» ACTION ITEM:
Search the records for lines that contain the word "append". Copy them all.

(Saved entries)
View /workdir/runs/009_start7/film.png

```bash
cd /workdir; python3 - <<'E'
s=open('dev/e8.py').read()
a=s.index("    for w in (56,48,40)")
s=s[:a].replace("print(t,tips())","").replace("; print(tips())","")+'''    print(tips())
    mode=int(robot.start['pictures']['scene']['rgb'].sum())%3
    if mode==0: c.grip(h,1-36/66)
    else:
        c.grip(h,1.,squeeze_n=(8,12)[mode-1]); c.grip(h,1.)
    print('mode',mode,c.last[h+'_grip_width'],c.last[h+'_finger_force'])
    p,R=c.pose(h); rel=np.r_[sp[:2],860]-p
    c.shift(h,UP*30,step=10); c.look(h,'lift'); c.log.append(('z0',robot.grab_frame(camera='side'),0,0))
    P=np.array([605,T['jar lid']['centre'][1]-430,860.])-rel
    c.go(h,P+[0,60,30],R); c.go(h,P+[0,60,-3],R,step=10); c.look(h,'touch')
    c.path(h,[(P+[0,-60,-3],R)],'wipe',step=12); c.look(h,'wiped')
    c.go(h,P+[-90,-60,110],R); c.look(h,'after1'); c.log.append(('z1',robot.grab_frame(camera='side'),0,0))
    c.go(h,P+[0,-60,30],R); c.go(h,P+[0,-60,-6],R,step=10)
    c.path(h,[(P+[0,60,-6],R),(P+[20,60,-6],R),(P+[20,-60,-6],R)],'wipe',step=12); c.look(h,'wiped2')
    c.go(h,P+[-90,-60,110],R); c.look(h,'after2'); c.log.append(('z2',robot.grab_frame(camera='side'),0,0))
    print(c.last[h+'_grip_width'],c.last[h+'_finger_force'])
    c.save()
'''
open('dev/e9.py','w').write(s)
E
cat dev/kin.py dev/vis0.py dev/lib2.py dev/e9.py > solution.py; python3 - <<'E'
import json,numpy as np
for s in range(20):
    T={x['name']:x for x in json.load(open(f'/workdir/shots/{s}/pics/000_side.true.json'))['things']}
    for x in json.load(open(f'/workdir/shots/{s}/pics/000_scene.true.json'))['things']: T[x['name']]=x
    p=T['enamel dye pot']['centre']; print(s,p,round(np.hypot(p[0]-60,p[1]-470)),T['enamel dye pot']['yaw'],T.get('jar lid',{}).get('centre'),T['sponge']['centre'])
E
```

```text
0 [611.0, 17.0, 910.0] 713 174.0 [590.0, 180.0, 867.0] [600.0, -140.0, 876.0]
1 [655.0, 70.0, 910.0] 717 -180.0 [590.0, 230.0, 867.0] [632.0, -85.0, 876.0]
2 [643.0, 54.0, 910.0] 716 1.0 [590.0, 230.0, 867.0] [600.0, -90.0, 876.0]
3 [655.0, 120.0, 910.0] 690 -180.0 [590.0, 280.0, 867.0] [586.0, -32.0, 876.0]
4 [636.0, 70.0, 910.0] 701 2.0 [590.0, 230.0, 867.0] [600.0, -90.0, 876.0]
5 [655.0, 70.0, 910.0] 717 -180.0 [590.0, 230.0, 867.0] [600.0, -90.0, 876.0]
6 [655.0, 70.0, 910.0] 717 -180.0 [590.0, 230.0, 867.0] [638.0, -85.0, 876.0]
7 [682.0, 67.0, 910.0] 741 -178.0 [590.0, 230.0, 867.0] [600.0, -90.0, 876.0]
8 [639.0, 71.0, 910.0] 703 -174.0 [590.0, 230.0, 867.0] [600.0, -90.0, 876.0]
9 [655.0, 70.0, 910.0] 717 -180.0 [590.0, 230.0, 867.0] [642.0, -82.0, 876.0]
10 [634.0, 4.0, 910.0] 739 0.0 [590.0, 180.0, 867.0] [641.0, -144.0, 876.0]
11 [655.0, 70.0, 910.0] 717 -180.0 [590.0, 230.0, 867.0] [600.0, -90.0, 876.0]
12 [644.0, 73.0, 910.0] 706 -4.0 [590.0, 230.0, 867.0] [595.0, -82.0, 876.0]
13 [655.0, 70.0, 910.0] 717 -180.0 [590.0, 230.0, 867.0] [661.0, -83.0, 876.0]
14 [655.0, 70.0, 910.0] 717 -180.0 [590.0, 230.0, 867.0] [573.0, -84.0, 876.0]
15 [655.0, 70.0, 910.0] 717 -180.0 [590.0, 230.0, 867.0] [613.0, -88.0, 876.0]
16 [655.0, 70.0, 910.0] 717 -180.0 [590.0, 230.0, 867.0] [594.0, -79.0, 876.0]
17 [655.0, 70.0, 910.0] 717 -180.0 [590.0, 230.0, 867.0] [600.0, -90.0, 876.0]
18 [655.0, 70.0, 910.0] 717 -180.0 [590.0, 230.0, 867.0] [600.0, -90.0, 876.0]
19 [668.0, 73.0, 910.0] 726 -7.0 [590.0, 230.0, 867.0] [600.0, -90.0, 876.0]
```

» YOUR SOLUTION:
    c.shift(h,UP*30,step=10); c.look(h,'lift'); c.log.append(('z0',robot.grab_frame(camera='side'),0,0))
    c.go(h,P+[-90,-60,110],R); c.look(h,'after1'); c.log.append(('z1',robot.grab_frame(camera='side'),0,0))
    c.go(h,P+[-90,-60,110],R); c.look(h,'after2'); c.log.append(('z2',robot.grab_frame(camera='side'),0,0))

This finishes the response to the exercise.